Uzabase Sri Lanka’s deserted office on the 17th-floor of the plush Access Towers II building was not well lit. There was no need to switch on all the lights with less than 10 people out of more than a 50-strong full-time team showing up to work that day, although it was nearly two months since the lockdown lifted.
“Don’t let the empty office fool you,” Mifnaz Jawahar said looking around at the rows of empty workspaces. “We’re busier than ever, expanding the team and adding new services. Even during the lockdown, we were recruiting people,” she said.
Jawahar is the Managing Director at Uzabase Sri Lanka and the Chief Research Officer overseeing research teams based in Colombo, Singapore, and Shanghai. Two Tokyo-based investment bankers and a Systems Consultant founded Uzabase in 2008 to develop a platform as a source for data and information to the global financial industry.
However, they didn’t envision another research firm either. Investors and portfolio managers constantly probe various sources from public information to industry reports, corporate announcements and financials, market data, and the news, and collect a multitudeof information and data, analysed to formulate business strategies. But what if there was a single platform for all this?
“That was what the founders of Uzabase wanted to create, a Google for business intelligence,” Jawahar says. For the startup to successfully challenge Bloomberg’s position in Japan, Uzabase had to provide unrivalled coverage in terms of breadth and depth, at unmatched speed.
“How fast? Wow fast”, reads Uzabase’s value statement. It created a subscription-based platform for business intelligence called Speeda that provides industry and company research but also deep-dives into supply chains.
For instance, while Speeda covers the automotive industry, it also provides reports on critical sectors within that space such as companies manufacturing car seats, brake equipment, tyres, and more.

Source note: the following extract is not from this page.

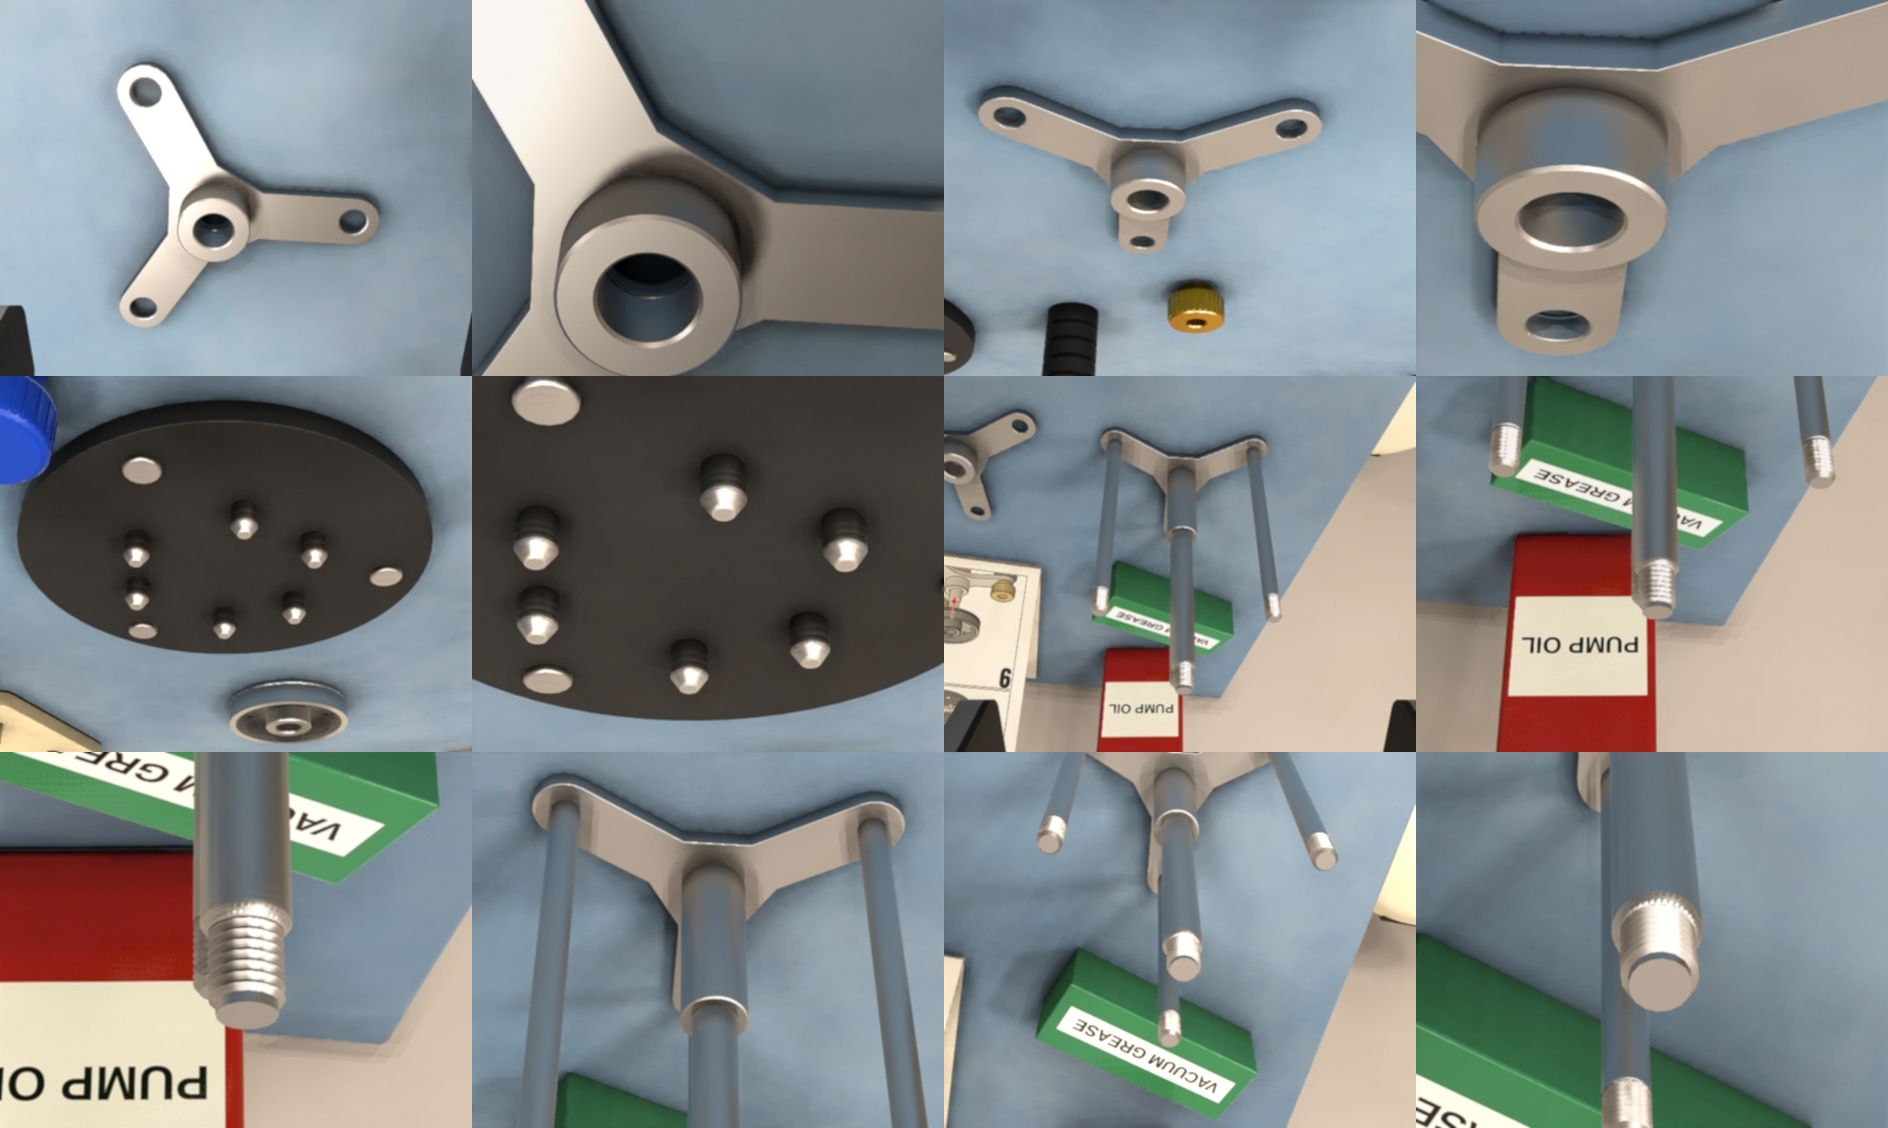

“If a client wants to invest in a niche sector down the value chain, they can get information from Speeda. They can also reach out to us for information that is not available in a report either because the industry sub-sector or company is too small to be visible, and we will do the research,” says Shari Jayasekara Adaman, Director, Global Content Team.
Uzabase’s clientele comprises global investment banks, venture capital firms, and consultancies including global brands, and the leading Japanese auto manufacturers. Despite the global covid-19 pandemic, the demand for market research is growing and analysts in Colombo are publishing reports documenting the latest trends in artificial intelligence, internet-of-things, healthcare, and education to name a few.
“Covid-19 is on everyone’s minds but the focus on emerging trends and the future of industries is as intense,” Jawahar says. (please see Tomorrow’s World) I n 2016, Forbes named Uzabase one of Japan’s top 10 startups, the same year it got listed on the Tokyo Stock Exchange and started the Colombo research centre with just seven people.
Then, Uzabase had already opened offices in Shanghai, and Singapore which served Japan and a few other markets in South East Asia. The Sri Lanka offices would be instrumental in expanding global reach. Uzabase has diversified and established several other businesses such as Forcas, a B2B marketing platform that integrates Uzabase’s company information database with each of its clients and uses data analytics to identify business opportunities; NewsPicks, a business news media for the Japanese market that provides users with economic and business news including its own original articles, along with comments from business professionals and experts.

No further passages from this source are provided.